Abdel Rahman of the Syrian Observatory said seven other people were killed across Syria during protests on Wednesday night, three of them in the southern Deraa province and two in the Damascus district of Midan.
ELECTION LAWS
Alongside the military crackdown, Assad has also lifted a state of emergency in place for nearly 50 years and promised constitutional changes to open Syria up to multi-party politics.
On Thursday he formally approved laws passed by the cabinet last week allowing the formation of political parties other than his ruling Baath Party and regulating elections to parliament, which has so far been a rubber-stamp assembly.
But most figures in Syria's fractured opposition reject any dialogue with Assad while the repression continues.

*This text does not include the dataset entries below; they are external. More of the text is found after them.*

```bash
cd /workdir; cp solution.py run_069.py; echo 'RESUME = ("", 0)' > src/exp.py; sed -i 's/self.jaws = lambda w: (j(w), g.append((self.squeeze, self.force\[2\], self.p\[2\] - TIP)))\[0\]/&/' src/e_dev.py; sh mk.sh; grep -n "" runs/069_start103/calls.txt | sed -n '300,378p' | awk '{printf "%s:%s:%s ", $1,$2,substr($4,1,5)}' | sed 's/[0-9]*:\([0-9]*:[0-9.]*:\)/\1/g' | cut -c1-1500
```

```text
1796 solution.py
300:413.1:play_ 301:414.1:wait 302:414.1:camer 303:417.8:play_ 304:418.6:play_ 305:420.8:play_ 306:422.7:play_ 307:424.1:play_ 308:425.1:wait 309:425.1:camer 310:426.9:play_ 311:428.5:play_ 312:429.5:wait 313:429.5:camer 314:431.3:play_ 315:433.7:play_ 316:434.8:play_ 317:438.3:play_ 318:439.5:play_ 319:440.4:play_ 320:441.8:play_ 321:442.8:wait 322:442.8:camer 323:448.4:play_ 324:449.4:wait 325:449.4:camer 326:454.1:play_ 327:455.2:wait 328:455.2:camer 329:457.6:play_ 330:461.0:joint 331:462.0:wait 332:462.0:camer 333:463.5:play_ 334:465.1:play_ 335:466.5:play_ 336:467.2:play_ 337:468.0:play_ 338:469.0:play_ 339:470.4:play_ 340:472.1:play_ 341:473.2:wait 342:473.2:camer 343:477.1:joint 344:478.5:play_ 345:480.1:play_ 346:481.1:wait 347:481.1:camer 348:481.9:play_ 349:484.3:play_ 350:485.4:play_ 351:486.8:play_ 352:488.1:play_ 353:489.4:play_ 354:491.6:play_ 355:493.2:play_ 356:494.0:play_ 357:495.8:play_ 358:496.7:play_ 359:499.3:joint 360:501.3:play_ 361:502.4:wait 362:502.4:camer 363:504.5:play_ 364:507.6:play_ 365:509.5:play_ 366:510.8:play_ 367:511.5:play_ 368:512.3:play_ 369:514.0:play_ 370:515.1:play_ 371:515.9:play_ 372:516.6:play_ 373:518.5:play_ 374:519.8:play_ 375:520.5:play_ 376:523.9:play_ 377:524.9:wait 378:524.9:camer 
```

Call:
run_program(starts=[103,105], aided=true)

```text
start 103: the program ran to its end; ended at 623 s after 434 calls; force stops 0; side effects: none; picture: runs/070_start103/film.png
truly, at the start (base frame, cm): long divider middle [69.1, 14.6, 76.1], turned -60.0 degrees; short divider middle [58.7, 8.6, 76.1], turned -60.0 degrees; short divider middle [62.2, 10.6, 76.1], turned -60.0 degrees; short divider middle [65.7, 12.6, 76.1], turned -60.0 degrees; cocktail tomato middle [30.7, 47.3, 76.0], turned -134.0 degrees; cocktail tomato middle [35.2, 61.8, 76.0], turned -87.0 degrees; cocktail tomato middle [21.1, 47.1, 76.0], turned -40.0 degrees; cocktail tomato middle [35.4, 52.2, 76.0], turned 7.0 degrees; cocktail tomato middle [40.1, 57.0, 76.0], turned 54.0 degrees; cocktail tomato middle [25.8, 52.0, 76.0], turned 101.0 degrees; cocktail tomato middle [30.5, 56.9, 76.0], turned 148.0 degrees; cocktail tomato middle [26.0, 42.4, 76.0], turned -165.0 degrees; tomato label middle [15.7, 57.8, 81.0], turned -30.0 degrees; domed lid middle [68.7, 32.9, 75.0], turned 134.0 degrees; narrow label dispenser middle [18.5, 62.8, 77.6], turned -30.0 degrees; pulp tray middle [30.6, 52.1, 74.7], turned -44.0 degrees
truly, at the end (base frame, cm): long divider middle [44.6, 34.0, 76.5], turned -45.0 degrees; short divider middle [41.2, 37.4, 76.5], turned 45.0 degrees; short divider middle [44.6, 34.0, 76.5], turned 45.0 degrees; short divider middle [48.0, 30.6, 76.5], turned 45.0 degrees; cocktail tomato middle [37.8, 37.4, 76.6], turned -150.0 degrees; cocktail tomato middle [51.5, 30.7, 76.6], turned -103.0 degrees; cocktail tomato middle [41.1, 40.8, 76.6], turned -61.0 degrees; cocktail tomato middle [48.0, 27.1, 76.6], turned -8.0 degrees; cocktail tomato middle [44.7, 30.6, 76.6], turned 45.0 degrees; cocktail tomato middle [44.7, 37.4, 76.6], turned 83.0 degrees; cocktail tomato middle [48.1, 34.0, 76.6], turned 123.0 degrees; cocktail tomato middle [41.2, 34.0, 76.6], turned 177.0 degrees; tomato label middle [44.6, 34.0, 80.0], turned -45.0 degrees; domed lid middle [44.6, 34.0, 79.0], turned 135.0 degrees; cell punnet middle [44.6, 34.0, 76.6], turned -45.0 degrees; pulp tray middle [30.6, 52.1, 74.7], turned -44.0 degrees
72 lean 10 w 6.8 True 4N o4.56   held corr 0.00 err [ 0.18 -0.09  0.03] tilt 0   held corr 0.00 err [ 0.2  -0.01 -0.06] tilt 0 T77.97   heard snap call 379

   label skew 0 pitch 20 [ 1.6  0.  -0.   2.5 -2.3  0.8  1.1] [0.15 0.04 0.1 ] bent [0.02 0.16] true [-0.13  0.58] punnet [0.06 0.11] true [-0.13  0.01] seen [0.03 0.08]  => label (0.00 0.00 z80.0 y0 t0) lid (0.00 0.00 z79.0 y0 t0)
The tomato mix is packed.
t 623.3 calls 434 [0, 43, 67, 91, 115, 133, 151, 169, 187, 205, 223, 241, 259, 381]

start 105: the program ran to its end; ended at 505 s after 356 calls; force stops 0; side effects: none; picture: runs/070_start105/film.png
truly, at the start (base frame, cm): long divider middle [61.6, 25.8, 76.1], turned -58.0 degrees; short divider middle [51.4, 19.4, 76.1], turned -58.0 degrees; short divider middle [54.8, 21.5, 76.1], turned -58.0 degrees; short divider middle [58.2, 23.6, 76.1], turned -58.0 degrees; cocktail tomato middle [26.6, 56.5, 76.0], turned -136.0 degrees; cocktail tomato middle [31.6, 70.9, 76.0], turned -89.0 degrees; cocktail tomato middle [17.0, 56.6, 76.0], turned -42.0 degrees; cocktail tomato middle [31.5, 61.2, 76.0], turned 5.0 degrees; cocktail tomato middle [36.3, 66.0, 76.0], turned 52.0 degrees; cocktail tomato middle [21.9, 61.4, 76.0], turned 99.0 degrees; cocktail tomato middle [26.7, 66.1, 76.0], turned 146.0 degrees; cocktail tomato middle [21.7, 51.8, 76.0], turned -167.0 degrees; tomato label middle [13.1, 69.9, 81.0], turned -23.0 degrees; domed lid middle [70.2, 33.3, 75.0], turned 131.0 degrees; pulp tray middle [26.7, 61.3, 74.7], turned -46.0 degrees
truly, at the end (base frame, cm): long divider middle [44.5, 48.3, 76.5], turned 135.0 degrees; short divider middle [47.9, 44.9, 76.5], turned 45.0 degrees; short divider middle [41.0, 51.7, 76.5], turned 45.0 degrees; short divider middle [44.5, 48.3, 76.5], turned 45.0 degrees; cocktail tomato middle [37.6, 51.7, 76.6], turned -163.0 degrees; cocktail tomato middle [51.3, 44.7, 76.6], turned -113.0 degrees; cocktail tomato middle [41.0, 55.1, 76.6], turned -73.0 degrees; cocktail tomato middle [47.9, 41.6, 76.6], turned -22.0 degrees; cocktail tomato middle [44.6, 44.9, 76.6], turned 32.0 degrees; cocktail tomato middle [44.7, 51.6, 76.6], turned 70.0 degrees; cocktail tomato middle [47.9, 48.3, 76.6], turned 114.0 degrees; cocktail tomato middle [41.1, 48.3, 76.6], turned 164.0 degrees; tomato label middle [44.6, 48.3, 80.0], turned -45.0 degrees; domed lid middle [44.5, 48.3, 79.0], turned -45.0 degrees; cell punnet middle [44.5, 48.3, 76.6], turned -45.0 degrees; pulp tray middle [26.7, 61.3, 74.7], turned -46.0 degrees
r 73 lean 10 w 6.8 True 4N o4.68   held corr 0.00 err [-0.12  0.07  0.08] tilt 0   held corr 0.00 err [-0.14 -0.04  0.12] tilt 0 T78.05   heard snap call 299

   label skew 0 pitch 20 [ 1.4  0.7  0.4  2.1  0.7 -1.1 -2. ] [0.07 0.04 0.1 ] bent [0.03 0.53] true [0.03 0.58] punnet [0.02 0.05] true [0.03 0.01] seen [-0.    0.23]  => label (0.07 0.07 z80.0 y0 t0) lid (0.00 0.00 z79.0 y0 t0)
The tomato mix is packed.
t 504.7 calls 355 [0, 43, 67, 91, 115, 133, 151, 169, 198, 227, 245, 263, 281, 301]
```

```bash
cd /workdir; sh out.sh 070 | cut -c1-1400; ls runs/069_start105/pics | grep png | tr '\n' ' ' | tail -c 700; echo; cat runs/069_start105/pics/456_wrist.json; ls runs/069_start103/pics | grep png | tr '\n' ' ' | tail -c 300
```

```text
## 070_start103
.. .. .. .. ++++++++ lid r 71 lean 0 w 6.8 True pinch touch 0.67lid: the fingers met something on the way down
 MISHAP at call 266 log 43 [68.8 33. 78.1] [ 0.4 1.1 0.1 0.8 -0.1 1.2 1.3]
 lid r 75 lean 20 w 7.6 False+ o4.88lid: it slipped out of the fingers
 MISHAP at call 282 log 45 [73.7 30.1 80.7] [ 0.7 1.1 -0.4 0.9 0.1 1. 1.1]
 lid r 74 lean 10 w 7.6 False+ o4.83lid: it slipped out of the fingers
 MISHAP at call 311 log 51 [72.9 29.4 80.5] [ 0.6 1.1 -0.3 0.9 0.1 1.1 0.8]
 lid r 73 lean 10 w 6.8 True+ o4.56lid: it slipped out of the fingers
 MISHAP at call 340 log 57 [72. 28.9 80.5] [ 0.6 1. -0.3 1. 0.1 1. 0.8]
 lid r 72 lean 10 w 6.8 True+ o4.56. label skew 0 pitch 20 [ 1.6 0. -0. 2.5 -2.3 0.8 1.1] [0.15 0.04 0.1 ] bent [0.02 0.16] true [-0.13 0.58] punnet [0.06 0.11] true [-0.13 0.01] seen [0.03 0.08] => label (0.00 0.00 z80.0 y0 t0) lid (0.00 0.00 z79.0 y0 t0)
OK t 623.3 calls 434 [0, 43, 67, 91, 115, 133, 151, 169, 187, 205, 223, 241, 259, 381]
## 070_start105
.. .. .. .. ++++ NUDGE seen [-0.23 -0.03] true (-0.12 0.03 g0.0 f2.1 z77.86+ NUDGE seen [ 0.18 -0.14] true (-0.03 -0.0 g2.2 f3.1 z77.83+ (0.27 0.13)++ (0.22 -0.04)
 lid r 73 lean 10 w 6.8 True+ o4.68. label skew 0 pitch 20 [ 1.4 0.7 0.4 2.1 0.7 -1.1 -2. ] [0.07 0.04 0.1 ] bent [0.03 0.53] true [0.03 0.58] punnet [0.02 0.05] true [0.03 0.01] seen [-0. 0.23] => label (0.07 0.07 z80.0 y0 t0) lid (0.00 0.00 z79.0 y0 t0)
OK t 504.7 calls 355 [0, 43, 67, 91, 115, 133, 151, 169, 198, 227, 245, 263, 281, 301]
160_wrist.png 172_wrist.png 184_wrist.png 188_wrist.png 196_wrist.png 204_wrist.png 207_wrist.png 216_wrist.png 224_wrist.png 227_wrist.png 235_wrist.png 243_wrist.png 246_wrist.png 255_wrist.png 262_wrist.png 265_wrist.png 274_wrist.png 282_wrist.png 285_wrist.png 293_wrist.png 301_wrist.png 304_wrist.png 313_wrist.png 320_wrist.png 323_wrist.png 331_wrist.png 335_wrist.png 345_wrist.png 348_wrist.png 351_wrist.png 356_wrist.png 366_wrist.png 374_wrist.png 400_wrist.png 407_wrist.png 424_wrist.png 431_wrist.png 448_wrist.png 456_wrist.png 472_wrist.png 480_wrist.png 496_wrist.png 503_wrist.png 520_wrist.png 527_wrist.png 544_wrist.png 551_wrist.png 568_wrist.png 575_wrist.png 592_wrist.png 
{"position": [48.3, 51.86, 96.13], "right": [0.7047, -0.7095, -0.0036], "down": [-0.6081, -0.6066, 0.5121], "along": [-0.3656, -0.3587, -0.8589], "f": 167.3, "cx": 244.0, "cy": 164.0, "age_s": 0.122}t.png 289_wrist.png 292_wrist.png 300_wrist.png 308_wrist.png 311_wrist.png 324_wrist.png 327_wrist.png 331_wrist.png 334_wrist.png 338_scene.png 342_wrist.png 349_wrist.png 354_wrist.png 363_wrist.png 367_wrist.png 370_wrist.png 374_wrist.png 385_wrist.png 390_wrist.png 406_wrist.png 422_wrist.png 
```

The United States, which says Assad has lost legitimacy to rule, described him on Wednesday as the cause of instability in the country. "Syria would be a better place without President Assad," White House spokesman Jay Carney said.
In New York, Indian Ambassador Hardeep Singh Puri, president this month of the Security Council, read out a statement condemning "widespread violations of human rights and the use of force against civilians by the Syrian authorities".
The U.N. document agreed after three days of hard bargaining urged Damascus to fully respect human rights and comply with its obligations under international law.
But it also urged all sides to act with restraint, reflecting divisions between the West on one hand, and China and Russia, which has a naval base in Syria. Russia said it was important that the U.N. document discouraged international involvement in Syria's affairs.
"Moscow is convinced that a solution to the situation in that country must be brought about by the Syrians themselves without any outside interference in the all-Syrian dialogue," the foreign ministry said in a statement posted on its website.
A Syrian pharmacist who managed to talk with her family in Hama told Reuters that they had tried to flee but that the "shabbiha" were randomly shooting residents.
The official Syrian news agency said "armed terrorist groups" had abducted three oil-well guards in Deir al-Zor on Wednesday, and killed one policeman.